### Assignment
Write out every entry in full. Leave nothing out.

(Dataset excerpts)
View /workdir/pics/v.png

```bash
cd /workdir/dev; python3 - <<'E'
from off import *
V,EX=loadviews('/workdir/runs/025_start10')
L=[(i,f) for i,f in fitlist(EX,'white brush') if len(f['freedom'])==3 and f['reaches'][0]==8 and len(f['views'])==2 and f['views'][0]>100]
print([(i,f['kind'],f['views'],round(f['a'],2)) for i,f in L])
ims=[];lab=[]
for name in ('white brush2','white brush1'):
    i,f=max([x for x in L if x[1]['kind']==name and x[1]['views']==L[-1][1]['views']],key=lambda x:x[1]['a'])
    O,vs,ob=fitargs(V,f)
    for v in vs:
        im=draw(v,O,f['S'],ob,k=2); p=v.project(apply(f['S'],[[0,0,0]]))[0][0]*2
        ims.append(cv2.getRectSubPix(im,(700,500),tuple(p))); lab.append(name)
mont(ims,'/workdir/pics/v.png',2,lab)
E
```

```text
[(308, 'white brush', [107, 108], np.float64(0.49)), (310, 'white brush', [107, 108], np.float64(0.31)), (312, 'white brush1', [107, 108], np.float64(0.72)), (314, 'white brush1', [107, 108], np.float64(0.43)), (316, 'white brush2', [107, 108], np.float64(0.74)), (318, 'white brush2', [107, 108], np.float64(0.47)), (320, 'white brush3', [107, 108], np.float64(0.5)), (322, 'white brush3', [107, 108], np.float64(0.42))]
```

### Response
View /workdir/pics/v.png

```bash
cd /workdir/dev; python3 - <<'E'
from off import *
V,EX=loadviews('/workdir/runs/025_start10')
L=[(i,f) for i,f in fitlist(EX,'white brush') if len(f['freedom'])==3 and f['reaches'][0]==8 and len(f['views'])==2 and f['views'][0]>100]
print([(i,f['kind'],f['views'],round(f['a'],2)) for i,f in L])
ims=[];lab=[]
for name in ('white brush2','white brush1'):
    i,f=max([x for x in L if x[1]['kind']==name and x[1]['views']==L[-1][1]['views']],key=lambda x:x[1]['a'])
    O,vs,ob=fitargs(V,f)
    for v in vs:
        im=draw(v,O,f['S'],ob,k=2); p=v.project(apply(f['S'],[[0,0,0]]))[0][0]*2
        ims.append(cv2.getRectSubPix(im,(700,500),tuple(p))); lab.append(name)
mont(ims,'/workdir/pics/v.png',2,lab)
E
```

```text
[(308, 'white brush', [107, 108], np.float64(0.49)), (310, 'white brush', [107, 108], np.float64(0.31)), (312, 'white brush1', [107, 108], np.float64(0.72)), (314, 'white brush1', [107, 108], np.float64(0.43)), (316, 'white brush2', [107, 108], np.float64(0.74)), (318, 'white brush2', [107, 108], np.float64(0.47)), (320, 'white brush3', [107, 108], np.float64(0.5)), (322, 'white brush3', [107, 108], np.float64(0.42))]
```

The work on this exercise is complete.